Мишка Букин окончил десятилетку, на выпускном вечере получил аттестат с золотой медалью, утром спрятал учебники в шкаф и впервые задумался: а дальше что? Желаний у него было много. Тянуло и в военное училище — вон ребята-курсанты приезжают, любо-дорого глядеть, форма на них с иголочки, обуты-одеты, старшина три раза должен харчи приготовить. Хотелось и физиком стать — одноклассники шутили: «Тебе, Мишка, с твоей головой только «ядерной» физикой заниматься». А может быть, как Иван Владимиров, в биологию податься?

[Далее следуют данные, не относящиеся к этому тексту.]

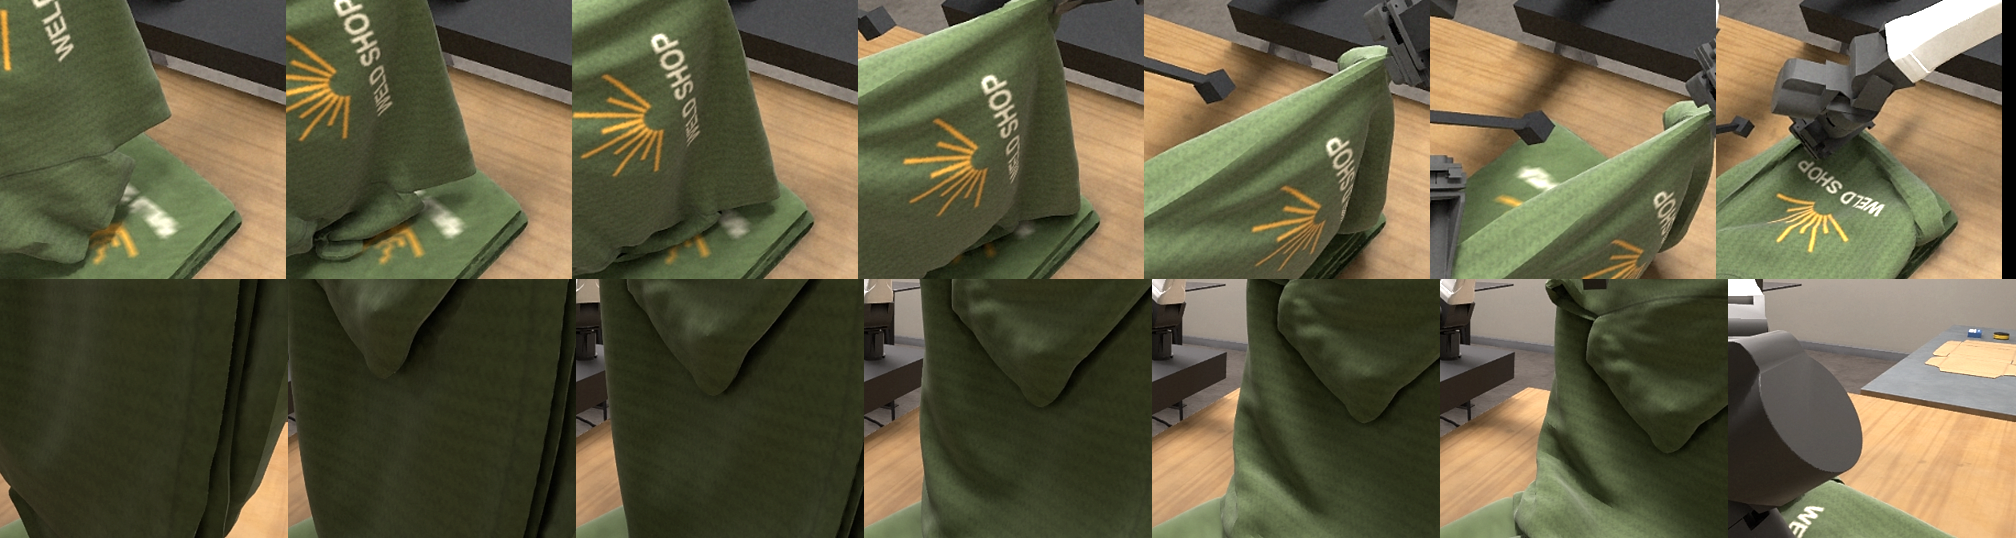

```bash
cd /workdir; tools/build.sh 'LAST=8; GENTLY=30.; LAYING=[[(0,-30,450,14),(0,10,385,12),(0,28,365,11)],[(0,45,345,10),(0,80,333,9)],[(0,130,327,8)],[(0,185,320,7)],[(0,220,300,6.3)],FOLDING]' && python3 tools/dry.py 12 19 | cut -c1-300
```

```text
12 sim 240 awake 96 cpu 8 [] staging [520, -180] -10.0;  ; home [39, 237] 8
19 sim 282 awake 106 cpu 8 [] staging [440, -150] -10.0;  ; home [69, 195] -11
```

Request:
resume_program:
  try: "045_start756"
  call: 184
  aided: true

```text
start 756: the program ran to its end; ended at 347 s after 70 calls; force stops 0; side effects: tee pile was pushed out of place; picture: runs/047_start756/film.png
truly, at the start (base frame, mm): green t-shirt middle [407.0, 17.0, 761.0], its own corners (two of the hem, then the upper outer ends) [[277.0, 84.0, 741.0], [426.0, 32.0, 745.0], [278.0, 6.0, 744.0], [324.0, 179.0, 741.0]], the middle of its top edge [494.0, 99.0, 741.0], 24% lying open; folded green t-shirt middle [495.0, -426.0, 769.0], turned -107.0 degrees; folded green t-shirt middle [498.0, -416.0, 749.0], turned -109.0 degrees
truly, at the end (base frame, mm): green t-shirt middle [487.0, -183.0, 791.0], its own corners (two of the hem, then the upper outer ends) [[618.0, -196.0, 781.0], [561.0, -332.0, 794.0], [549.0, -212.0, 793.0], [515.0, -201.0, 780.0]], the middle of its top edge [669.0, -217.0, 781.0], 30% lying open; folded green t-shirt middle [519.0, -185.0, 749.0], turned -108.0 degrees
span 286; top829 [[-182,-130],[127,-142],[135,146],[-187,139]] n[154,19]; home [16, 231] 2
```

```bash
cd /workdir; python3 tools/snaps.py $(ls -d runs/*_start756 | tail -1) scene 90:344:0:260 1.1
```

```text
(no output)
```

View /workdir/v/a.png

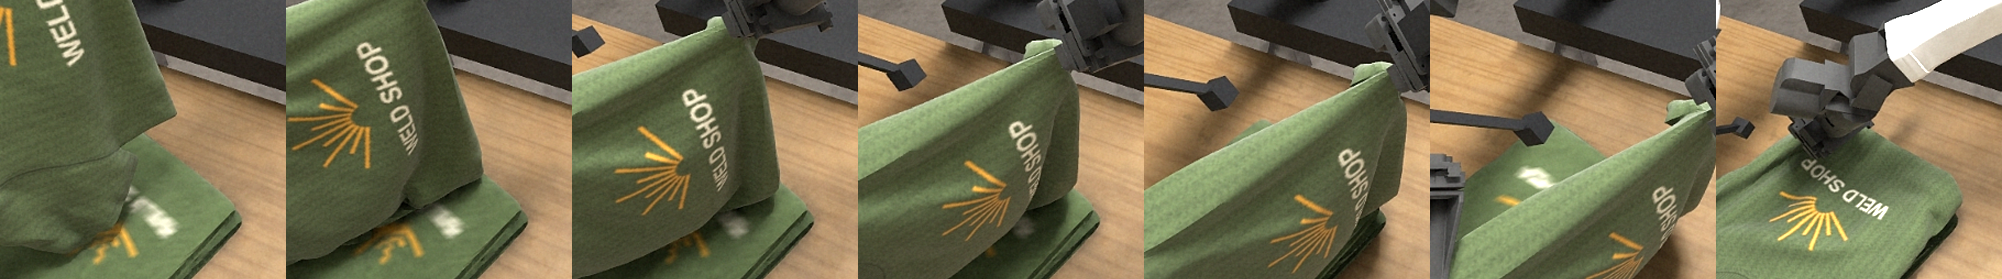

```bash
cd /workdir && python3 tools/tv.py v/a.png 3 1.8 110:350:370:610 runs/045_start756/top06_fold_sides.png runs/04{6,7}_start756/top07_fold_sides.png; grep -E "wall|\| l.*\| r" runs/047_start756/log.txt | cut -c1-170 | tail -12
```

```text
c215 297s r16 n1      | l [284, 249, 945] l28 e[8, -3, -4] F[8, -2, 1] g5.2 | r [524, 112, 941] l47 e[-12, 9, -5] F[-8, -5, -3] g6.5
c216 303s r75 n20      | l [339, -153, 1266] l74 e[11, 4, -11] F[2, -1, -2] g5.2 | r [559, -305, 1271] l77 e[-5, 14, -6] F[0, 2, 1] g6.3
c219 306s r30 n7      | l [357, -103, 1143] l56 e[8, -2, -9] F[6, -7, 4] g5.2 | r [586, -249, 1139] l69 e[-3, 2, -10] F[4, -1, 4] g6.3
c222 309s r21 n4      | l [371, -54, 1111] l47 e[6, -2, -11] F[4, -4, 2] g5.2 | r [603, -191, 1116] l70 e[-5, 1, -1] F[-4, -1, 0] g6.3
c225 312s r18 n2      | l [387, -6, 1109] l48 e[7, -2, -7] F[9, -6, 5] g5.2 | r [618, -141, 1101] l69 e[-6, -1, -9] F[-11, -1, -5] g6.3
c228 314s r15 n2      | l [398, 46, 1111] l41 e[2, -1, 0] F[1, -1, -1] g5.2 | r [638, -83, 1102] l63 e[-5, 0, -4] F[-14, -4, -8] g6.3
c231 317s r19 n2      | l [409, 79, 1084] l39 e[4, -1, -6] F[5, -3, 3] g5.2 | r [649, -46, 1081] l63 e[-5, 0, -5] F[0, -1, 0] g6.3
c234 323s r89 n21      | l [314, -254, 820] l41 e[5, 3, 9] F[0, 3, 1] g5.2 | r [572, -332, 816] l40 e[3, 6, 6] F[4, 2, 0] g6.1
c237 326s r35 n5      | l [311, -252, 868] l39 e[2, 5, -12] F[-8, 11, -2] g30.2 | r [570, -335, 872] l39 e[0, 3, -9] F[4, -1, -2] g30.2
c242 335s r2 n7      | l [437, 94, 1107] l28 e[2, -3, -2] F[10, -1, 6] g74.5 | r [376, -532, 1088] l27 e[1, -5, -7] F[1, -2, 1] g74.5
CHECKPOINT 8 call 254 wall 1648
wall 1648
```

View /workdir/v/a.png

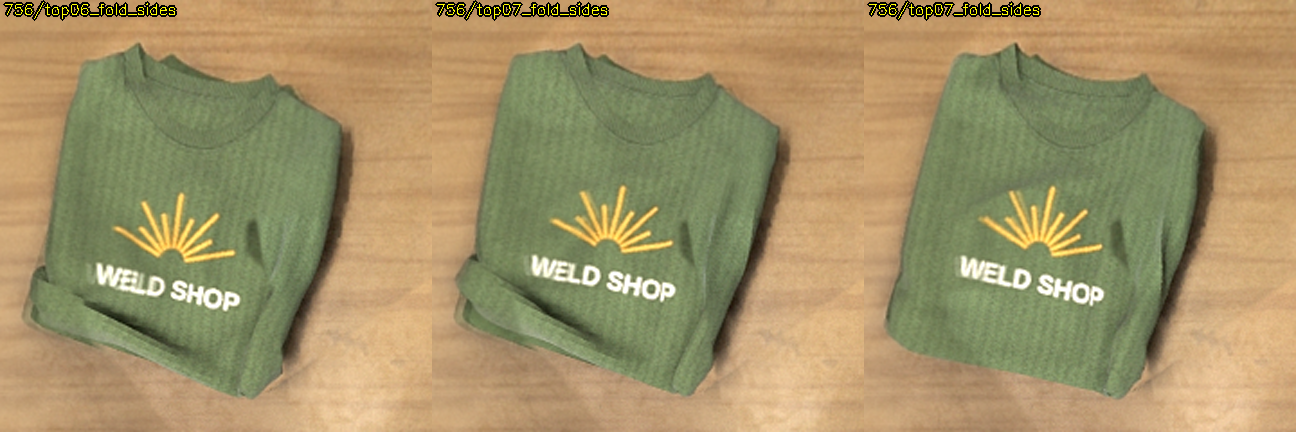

Время шло, уже на лугах белым ключом вспенилась таволга — любимый Мишкин цветок, тянуло медовым запахом, лето в макушку свою — июль — уперлось, а решение не приходило. Не приходило оно по одной простой причине — на какие шиши учиться, если мать у Мишки уборщица в магазине. Ей в колхозе работать здоровье не позволяет, потому и денег платят кот наплакал, а отец давно уже в бегах, ни копейкой семье не помогает, живет где-то в городе. На материнскую зарплату не разгуляешься, ей самой помогать надо. Мишка и так с восьмого класса в летние каникулы трактористом работал да еще корову кормом обеспечивал.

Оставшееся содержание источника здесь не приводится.